The remaining binary choice
To pave the way for dialogue, Guaidó and his followers must completely and unequivocally renounce violence, back away from the warpath, sever ties with their overlords in Washington and fully embrace mediation efforts offered by Mexico and other neutral parties to the conflict. Above all, it is time for them to recognize that their coup attempt has failed and join the government, the Chavista base, the moderate opposition and, indeed, the vast majority of the Venezuelan people in accepting dialogue as the only solution to overcome the impasse. Regrettably, however, the possibility remains that Guaidó and his followers will, in their desperation, opt to up the ante rather than accept defeat. As it stands, they have deployed every tool in the regime change toolbox short of US military intervention, which nonetheless remains “on the table,” according to President Trump. Now, with all other options having been exhausted, just two choices remain: dialogue or war.

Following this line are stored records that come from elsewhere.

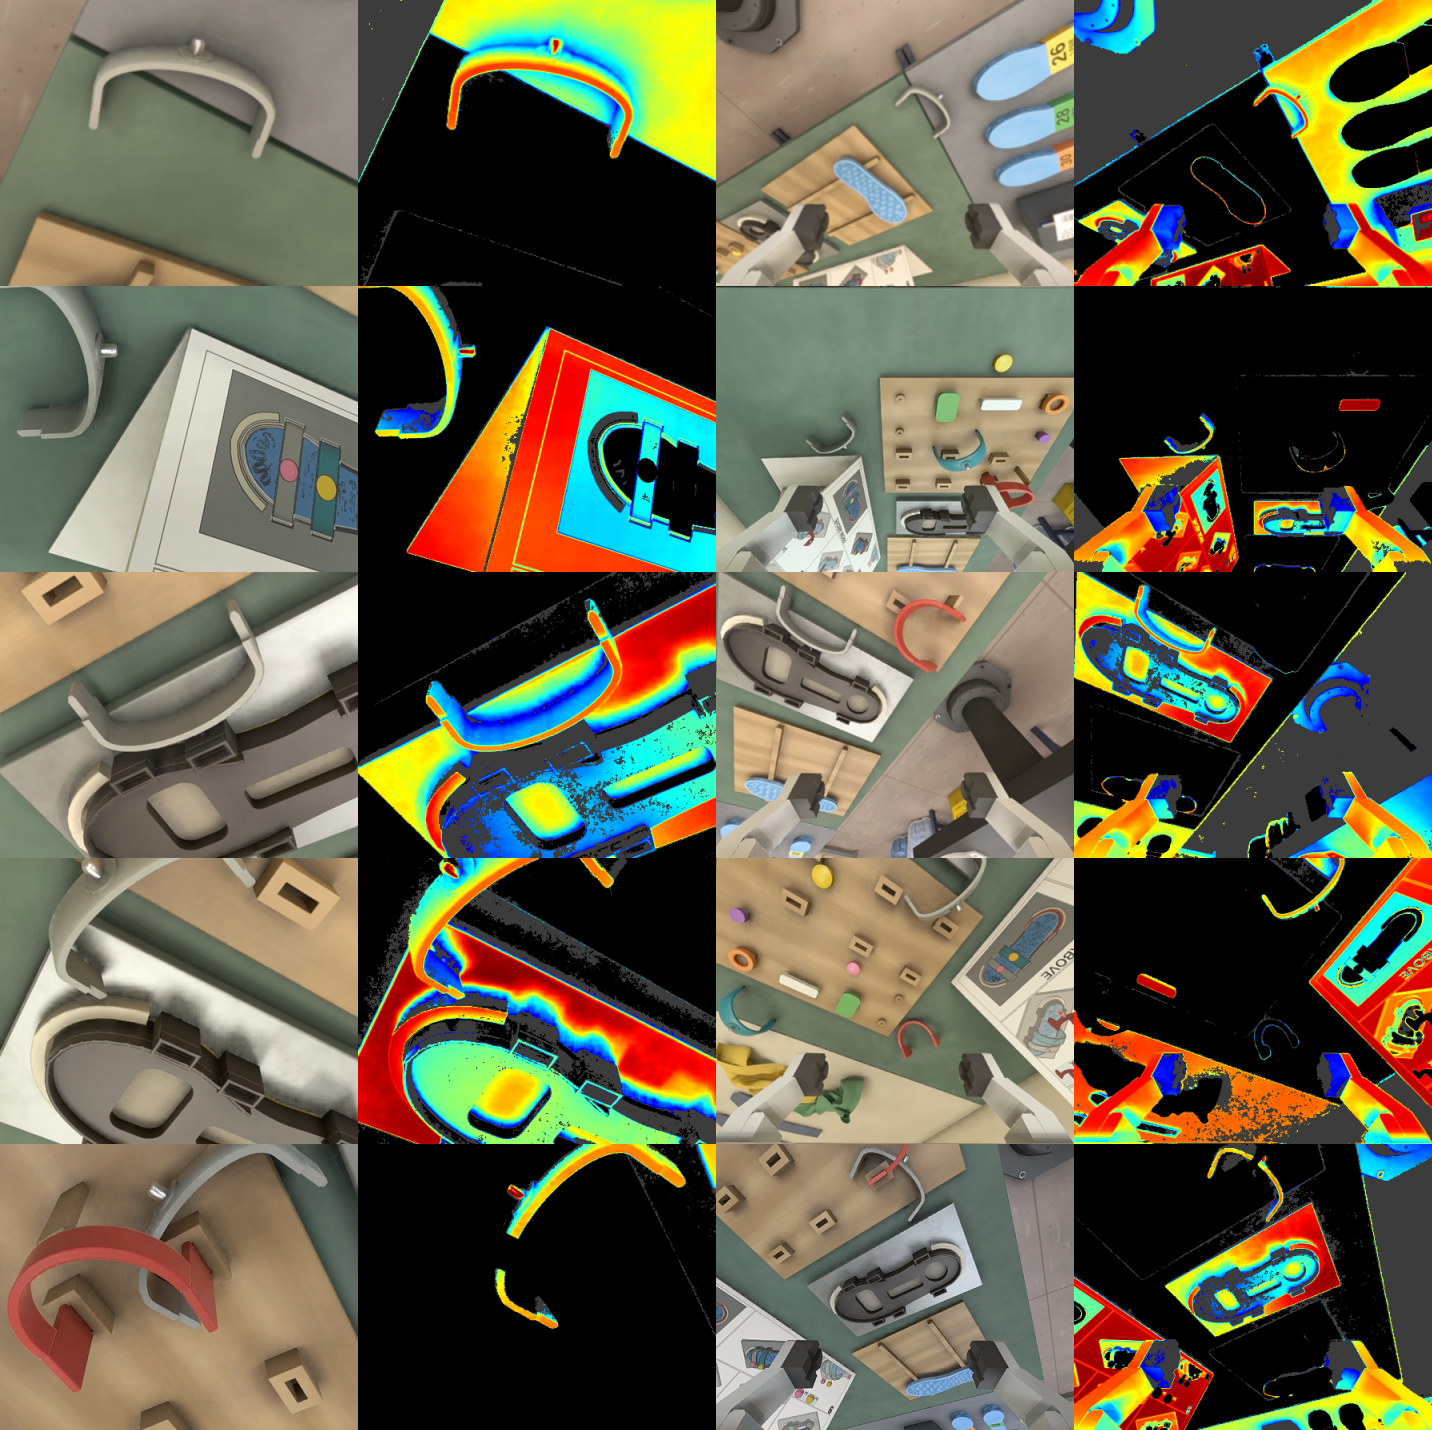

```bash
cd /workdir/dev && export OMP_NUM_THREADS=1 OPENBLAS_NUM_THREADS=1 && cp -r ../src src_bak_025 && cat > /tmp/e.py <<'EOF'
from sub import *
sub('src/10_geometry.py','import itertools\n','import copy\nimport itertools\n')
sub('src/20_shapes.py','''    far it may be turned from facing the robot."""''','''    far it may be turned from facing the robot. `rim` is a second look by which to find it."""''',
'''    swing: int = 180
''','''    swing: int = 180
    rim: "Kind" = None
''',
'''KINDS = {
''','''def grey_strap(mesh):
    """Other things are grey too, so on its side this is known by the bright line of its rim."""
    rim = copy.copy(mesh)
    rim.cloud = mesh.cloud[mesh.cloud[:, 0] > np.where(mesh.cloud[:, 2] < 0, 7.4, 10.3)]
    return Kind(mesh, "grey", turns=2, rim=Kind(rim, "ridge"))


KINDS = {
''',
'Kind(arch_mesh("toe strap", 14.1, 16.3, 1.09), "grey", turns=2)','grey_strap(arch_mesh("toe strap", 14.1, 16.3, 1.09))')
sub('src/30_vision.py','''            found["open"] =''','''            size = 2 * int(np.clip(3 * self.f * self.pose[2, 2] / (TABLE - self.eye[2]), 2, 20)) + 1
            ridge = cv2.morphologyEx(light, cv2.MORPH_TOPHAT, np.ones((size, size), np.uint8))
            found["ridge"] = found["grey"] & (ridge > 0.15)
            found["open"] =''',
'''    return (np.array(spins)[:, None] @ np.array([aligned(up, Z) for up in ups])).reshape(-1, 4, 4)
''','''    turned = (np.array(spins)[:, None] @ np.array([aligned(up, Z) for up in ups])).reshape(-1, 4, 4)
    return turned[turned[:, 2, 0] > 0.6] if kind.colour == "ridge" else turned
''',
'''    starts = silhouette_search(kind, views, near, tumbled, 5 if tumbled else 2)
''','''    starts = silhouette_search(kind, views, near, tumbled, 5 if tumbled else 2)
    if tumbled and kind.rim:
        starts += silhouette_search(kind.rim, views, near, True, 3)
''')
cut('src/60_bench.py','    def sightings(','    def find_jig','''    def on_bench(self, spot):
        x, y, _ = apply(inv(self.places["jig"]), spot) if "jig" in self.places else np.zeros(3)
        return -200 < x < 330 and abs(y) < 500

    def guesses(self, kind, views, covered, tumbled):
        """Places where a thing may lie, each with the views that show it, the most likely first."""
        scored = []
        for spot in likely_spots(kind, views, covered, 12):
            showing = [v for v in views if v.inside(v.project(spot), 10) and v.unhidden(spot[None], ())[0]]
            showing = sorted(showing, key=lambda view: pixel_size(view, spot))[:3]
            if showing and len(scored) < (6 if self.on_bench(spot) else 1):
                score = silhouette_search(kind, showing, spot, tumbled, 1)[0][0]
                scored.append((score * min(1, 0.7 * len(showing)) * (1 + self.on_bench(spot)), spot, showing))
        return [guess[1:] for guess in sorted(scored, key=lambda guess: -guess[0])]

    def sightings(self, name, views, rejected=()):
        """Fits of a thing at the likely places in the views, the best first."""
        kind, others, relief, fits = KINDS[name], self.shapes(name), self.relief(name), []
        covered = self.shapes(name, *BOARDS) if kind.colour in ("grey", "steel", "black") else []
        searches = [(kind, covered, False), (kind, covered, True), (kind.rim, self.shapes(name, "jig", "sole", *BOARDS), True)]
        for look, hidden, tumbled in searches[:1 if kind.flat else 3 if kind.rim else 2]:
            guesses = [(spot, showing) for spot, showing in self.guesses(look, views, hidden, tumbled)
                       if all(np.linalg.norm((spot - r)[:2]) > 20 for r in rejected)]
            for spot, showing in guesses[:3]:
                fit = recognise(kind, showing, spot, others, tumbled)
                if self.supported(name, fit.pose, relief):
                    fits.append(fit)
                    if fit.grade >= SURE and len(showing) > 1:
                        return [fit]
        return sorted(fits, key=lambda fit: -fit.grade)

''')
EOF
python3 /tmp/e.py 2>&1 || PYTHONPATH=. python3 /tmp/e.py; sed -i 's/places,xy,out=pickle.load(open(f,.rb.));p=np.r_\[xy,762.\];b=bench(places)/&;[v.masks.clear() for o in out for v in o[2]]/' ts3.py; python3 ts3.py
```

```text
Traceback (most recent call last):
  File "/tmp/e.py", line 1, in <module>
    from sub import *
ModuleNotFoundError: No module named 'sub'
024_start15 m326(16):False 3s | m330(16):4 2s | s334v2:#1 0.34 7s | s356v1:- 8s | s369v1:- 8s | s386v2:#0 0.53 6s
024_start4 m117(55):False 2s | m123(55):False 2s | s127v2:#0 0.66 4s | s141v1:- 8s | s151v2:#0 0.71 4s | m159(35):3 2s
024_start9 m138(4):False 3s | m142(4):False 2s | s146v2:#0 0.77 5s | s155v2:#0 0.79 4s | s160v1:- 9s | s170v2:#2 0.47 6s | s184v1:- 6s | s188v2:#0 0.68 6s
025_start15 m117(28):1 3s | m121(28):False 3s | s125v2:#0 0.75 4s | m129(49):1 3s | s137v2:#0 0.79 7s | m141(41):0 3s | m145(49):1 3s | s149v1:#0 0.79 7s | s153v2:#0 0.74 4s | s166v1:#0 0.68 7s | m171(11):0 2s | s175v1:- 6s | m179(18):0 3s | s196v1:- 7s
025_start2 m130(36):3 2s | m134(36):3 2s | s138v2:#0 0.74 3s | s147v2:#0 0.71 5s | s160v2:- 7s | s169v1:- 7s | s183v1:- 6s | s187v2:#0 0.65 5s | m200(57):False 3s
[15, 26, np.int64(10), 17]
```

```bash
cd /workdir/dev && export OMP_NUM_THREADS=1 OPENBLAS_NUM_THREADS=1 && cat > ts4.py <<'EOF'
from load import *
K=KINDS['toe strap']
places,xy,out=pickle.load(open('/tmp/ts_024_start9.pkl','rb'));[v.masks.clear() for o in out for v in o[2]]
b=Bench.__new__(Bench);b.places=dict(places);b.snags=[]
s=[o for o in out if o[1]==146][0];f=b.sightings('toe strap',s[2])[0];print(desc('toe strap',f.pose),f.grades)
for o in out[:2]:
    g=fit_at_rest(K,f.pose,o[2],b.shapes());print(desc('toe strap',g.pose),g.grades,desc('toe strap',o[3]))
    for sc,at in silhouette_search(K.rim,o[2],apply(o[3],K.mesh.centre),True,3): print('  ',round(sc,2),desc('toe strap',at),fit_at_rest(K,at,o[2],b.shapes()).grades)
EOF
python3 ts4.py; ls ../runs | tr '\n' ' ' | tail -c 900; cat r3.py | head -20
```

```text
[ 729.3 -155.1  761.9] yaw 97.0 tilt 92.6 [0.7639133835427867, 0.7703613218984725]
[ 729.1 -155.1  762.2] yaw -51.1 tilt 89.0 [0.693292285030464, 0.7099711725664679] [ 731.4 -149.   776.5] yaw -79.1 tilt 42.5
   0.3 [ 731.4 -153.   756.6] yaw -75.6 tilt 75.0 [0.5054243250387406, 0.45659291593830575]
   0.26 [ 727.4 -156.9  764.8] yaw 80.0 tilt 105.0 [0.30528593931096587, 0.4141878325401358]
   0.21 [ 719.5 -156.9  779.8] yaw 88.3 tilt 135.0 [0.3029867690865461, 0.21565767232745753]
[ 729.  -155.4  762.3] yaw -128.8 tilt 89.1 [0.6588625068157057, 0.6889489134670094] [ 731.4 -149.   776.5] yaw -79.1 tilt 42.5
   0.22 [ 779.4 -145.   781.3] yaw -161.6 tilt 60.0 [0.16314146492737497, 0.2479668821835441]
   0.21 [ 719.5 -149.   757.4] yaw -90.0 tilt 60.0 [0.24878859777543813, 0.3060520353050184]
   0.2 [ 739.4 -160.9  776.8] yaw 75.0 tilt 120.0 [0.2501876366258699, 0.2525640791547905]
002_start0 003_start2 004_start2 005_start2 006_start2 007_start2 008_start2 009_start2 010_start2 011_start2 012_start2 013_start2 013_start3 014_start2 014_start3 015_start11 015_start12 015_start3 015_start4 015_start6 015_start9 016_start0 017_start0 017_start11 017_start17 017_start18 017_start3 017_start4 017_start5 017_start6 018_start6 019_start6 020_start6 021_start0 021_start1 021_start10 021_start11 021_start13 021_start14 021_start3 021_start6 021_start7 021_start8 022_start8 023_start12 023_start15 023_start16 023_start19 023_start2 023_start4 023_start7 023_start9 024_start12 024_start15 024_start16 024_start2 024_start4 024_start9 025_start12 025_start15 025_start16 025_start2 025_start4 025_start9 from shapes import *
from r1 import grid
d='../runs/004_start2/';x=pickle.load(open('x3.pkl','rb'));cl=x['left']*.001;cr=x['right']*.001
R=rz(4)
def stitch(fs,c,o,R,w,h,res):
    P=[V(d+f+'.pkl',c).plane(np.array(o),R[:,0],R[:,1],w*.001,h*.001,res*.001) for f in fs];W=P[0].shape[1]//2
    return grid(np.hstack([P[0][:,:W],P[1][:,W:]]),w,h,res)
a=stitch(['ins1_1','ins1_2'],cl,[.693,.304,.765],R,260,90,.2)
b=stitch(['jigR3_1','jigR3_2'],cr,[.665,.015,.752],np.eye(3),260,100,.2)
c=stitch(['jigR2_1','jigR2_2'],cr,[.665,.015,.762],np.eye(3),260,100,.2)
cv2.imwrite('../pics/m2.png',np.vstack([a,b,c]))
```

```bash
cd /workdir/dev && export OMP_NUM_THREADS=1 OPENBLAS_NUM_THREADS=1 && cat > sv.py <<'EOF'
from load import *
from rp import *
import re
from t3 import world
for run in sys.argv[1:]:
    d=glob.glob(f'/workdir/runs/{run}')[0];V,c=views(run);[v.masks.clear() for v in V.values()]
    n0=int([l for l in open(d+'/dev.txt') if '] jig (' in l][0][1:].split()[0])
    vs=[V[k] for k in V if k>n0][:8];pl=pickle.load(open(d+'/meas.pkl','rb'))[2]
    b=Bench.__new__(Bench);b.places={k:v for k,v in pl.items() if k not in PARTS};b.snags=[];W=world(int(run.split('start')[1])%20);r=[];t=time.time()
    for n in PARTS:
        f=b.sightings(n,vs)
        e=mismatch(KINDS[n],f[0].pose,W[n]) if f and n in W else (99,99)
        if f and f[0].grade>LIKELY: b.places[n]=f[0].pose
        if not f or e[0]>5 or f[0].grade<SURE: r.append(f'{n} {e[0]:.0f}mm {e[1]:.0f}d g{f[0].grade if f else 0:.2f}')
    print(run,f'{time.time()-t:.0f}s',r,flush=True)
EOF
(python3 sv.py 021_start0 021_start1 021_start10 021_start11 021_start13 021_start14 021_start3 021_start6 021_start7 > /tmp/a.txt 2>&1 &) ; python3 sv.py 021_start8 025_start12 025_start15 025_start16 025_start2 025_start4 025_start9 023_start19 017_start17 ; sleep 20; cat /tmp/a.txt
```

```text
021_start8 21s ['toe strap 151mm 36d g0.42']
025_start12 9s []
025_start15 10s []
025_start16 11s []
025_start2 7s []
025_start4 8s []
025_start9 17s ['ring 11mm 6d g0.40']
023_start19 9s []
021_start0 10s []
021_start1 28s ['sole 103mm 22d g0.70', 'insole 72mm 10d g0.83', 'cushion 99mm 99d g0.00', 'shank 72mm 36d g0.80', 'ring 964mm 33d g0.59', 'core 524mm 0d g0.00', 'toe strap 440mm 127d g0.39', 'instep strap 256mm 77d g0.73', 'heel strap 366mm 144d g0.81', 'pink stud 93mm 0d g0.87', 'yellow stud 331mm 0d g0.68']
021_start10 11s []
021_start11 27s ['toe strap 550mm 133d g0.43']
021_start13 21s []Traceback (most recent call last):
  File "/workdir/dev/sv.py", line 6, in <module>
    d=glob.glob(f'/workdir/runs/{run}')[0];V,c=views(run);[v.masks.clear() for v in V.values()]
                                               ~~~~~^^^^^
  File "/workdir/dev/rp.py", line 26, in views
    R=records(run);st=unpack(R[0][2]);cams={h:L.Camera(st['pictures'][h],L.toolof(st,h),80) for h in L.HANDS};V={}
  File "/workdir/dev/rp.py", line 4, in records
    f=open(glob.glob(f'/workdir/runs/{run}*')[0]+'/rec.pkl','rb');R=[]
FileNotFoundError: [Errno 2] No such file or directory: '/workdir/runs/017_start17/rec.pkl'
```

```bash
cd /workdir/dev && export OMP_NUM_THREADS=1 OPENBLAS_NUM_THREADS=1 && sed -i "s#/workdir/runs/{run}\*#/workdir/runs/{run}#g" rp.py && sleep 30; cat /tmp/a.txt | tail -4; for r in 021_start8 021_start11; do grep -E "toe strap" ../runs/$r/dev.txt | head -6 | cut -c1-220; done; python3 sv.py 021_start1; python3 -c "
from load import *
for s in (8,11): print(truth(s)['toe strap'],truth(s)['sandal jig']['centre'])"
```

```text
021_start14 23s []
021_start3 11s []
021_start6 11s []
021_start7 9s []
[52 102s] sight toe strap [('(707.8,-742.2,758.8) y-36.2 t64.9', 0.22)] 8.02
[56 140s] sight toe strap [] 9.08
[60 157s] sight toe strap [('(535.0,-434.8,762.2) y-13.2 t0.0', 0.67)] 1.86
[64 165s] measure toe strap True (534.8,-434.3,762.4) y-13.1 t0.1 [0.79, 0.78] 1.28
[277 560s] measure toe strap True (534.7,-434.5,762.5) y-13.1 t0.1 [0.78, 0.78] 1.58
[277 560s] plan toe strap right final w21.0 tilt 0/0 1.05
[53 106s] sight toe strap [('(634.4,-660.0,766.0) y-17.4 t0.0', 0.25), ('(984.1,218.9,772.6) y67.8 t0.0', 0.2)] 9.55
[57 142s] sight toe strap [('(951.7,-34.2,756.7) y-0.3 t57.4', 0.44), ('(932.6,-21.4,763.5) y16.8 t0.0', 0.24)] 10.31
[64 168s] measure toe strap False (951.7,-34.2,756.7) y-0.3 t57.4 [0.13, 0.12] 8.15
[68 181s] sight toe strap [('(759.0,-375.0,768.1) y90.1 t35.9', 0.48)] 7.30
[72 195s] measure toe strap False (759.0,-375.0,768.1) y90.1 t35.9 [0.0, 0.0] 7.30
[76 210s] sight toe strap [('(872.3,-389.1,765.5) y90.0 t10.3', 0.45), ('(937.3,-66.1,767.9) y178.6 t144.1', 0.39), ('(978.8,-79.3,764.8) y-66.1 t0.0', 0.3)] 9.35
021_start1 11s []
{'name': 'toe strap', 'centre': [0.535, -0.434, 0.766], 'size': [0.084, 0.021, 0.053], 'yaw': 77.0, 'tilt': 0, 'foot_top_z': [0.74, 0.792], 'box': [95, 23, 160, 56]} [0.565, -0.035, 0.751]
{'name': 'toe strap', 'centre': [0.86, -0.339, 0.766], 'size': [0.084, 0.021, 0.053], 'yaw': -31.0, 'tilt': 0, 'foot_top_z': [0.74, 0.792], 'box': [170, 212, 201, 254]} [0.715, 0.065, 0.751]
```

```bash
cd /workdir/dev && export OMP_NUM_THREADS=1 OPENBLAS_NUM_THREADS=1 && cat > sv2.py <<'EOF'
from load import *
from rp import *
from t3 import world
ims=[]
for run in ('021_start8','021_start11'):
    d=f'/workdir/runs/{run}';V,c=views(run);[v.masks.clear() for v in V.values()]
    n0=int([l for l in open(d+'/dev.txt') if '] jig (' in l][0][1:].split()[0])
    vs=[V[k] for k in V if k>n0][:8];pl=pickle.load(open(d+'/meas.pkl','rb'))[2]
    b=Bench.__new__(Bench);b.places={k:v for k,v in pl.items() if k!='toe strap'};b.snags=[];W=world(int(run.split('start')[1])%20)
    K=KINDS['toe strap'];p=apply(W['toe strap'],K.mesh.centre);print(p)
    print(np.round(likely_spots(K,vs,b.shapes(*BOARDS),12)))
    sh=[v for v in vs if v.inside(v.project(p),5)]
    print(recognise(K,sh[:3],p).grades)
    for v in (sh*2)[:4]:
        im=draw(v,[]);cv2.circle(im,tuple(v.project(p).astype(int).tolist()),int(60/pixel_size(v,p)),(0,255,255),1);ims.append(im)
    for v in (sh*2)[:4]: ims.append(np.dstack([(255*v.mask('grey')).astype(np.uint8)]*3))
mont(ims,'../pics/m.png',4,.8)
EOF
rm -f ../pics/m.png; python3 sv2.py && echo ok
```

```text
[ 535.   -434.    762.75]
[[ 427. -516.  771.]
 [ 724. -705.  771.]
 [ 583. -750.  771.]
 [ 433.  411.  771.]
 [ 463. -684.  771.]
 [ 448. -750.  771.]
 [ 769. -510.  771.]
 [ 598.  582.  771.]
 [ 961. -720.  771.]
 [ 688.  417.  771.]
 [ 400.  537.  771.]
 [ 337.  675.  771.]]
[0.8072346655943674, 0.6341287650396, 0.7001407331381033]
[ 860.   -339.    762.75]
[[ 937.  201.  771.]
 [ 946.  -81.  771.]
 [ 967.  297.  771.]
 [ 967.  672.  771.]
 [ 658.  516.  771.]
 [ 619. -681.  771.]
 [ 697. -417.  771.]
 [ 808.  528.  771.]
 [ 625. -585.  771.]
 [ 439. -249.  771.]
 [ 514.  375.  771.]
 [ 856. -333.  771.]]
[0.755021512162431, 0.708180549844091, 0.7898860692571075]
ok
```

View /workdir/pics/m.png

Choosing the latter would be disastrous. Venezuela is about twice the size of Iraq geographically and has a roughly equal population. But unlike that other oil-rich nation, it has a large and well-trained military that is heavily-armed with sophisticated weaponry purchased from Russia and other non-Western allies. Furthermore, pro-Bolivarian militias and Collectivos, whose membership numbers in the millions, would undoubtedly circle the wagons in defense of the homeland and fight back against foreign incursion. If the “military option” is chosen, the Guaidó camp and the Trump administration, along with their minions in the mainstream corporate-owned press, surely would claim that this time things are different, that this time they have noble motives, that this time the intervention will be a success. But as history has shown again and again, it is always the same playbook, the same cynical self-serving motives, and the same mismanaged disaster in the bloody aftermath of war. As historian George Santayana famously said: “Those who cannot remember the past are condemned to repeat it.”